Wednesday, January 21, 2009

Some things that happened this week (besides the inauguration itself).

1) Righting one greivous wrong, George Bush commuted the sentences of two Border Patrol agents who had been given unjustly long sentences in shooting a drug smuggler in 2005.

2) In a slippery slope of grand proportions, The inauguration ceremony cost a staggering 150 million. Even some emergency FEMA funds were used and as Mark Steyn points out, an entirely inappropriate use. This is indeed "change", but not quite what most of us were hoping for. And a question - the media kept declaring that the amount of security at Obama's inauguration was "unprecedented". Is there some reason why we need to provide more security today, as opposed to 4/8/12/16 years ago?

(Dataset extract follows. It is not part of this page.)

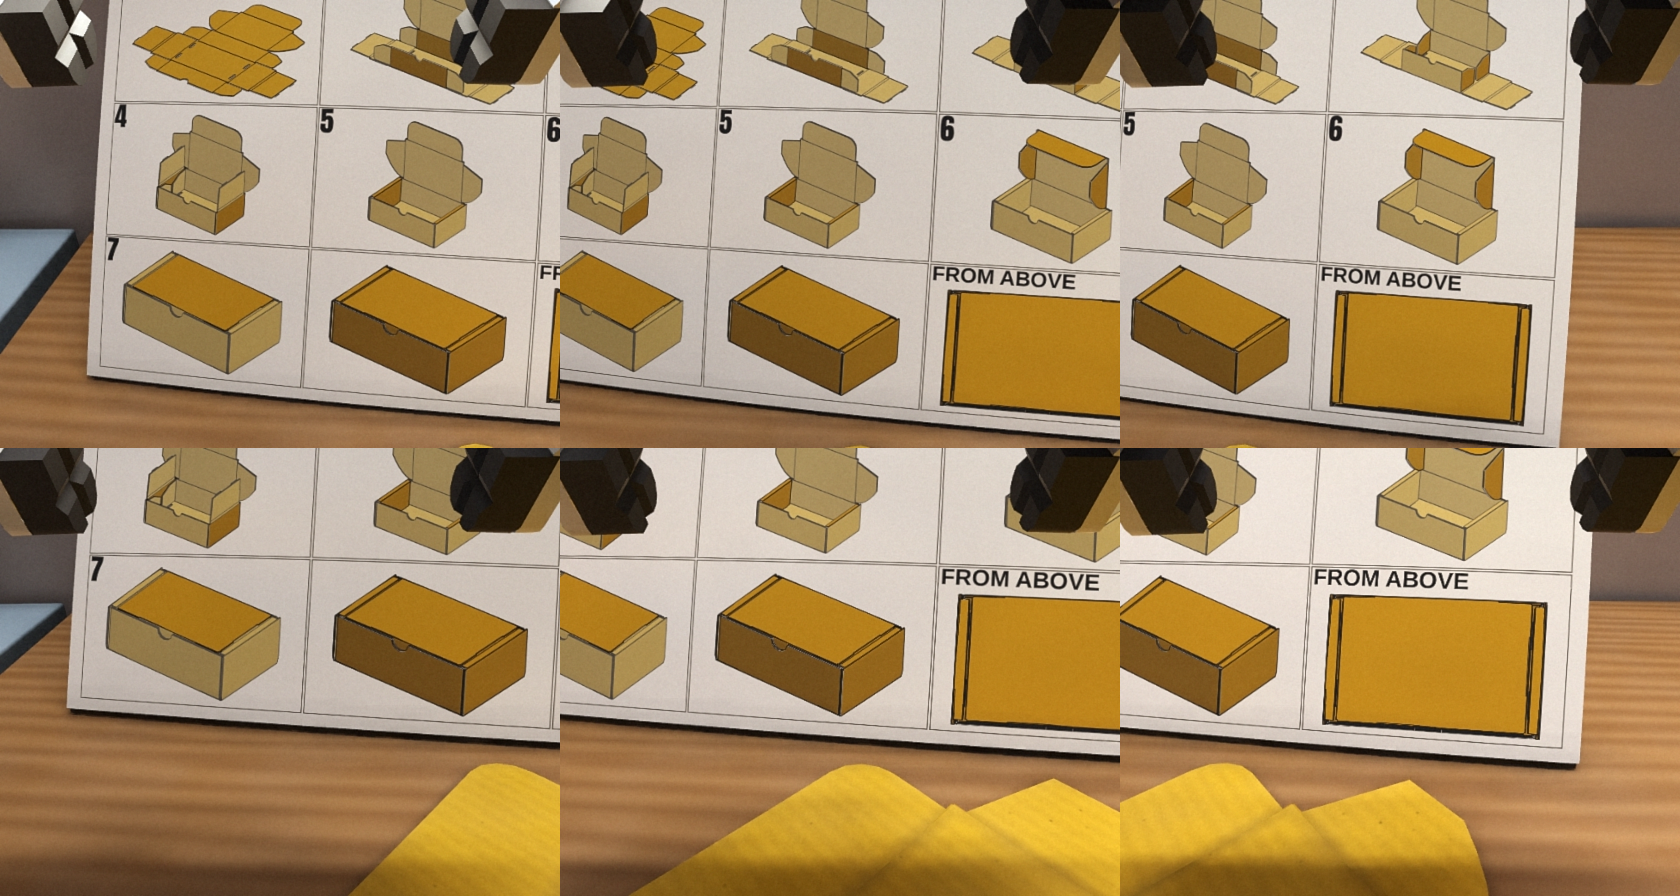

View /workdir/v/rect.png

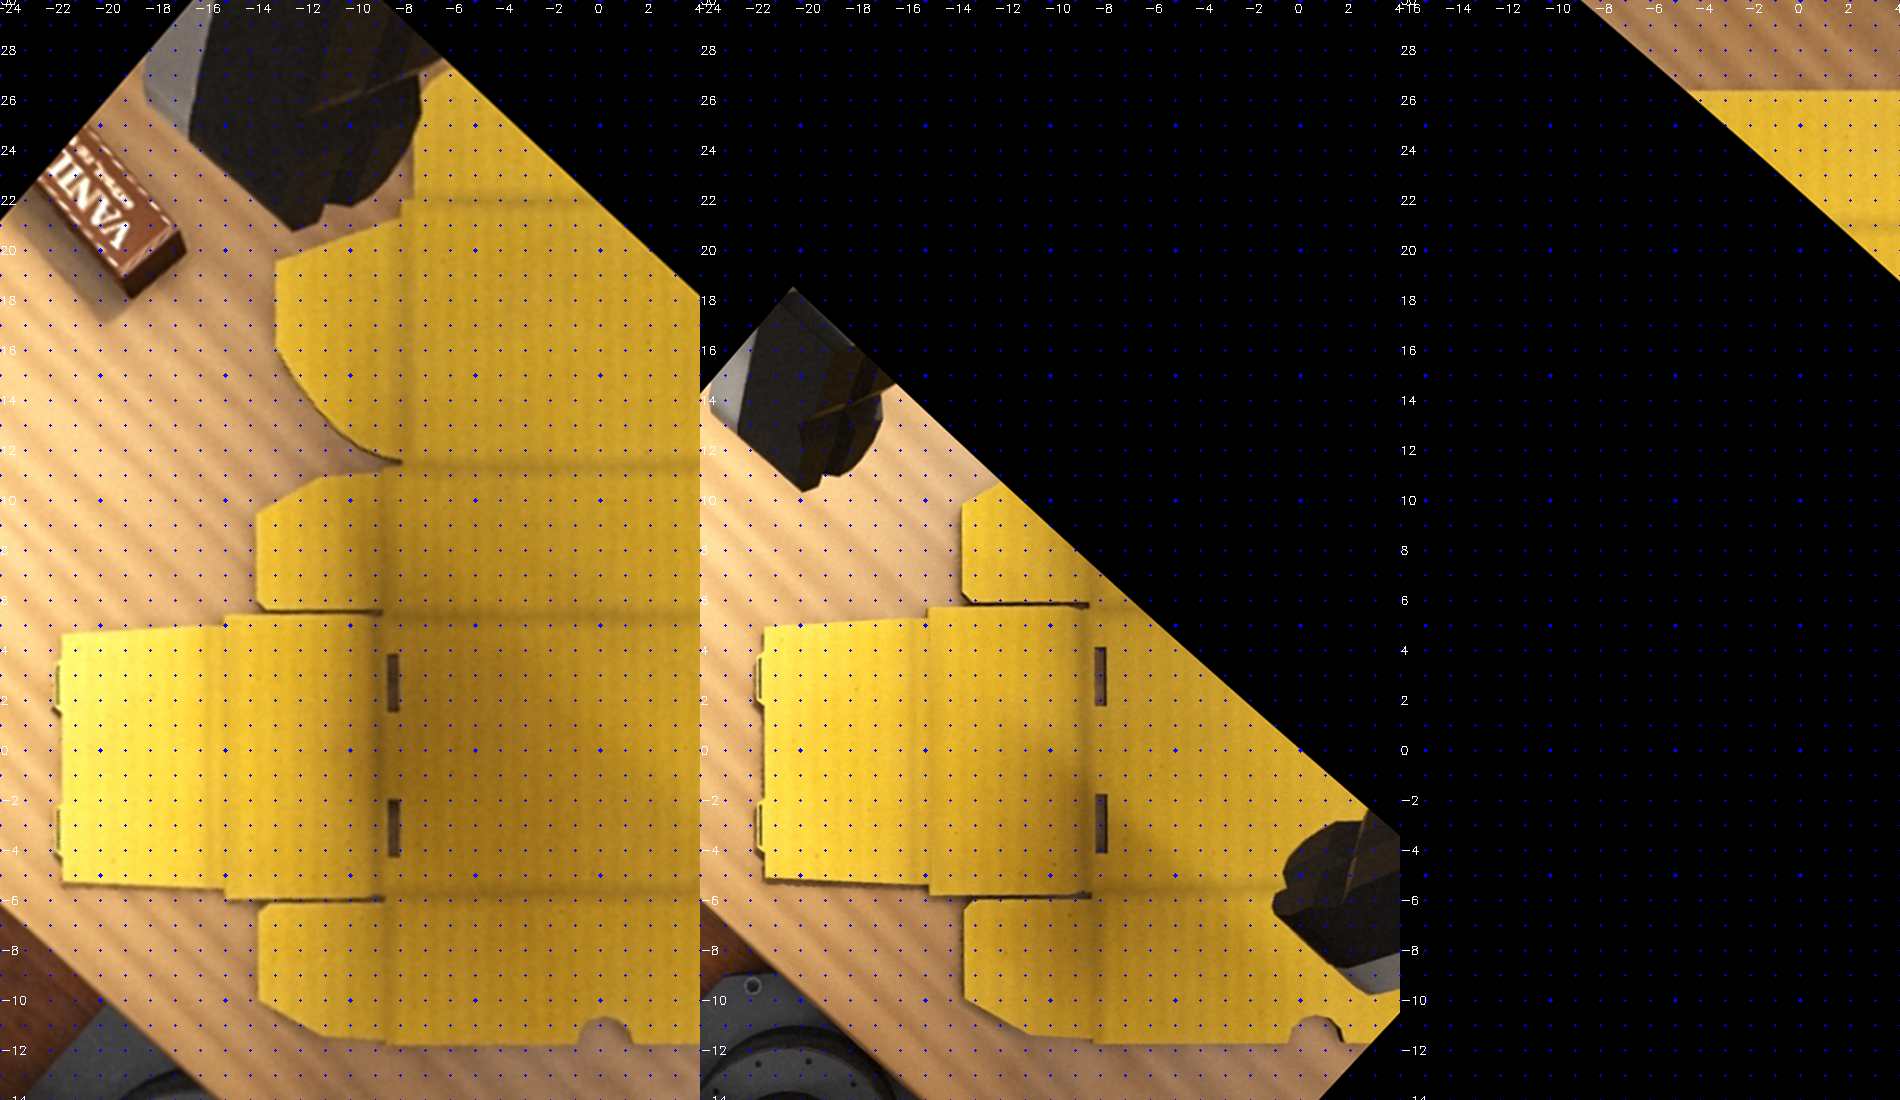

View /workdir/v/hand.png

3) Eric Boehlert, an Obama supporter at the leftist Salon.com wrote:

The D.C. press corps failed to ask hard questions about the inauguration's huge cost and its unprecedented security.
Sounds like he was trying to be objective? No, because he wrote that in 2005, about President Bush's inauguration when the bill was only between $40-70 million. Still a huge sum, but several times less than the current gala, which was thrown at a time of economic hardship, no less. John Henke at The Next Right points out the blatant hypocrisy of his complete about-face, now that his candidate is the one being inaugurated. Mr. Boehlert lamely tries to defend himself in a Media Matters article, by complaining that the 2005 estimates of Bush's inauguration didn't include security costs. First of all, he didn't include those costs back in 2005, and more importantly, he fails to address the fact that even if you do include them (about $70 million) it's still less than half the cost in 2009. Even adjusted for inflation, that's a hell of an increase. To be fair, Obama used some of his own funds, and others were provided by private contributors. But the taxpayers were still the primary bill-payer here.

Maybe it's human nature, but it's not terribly productive for every new President (of any party) to feel like he must always outdo the last one.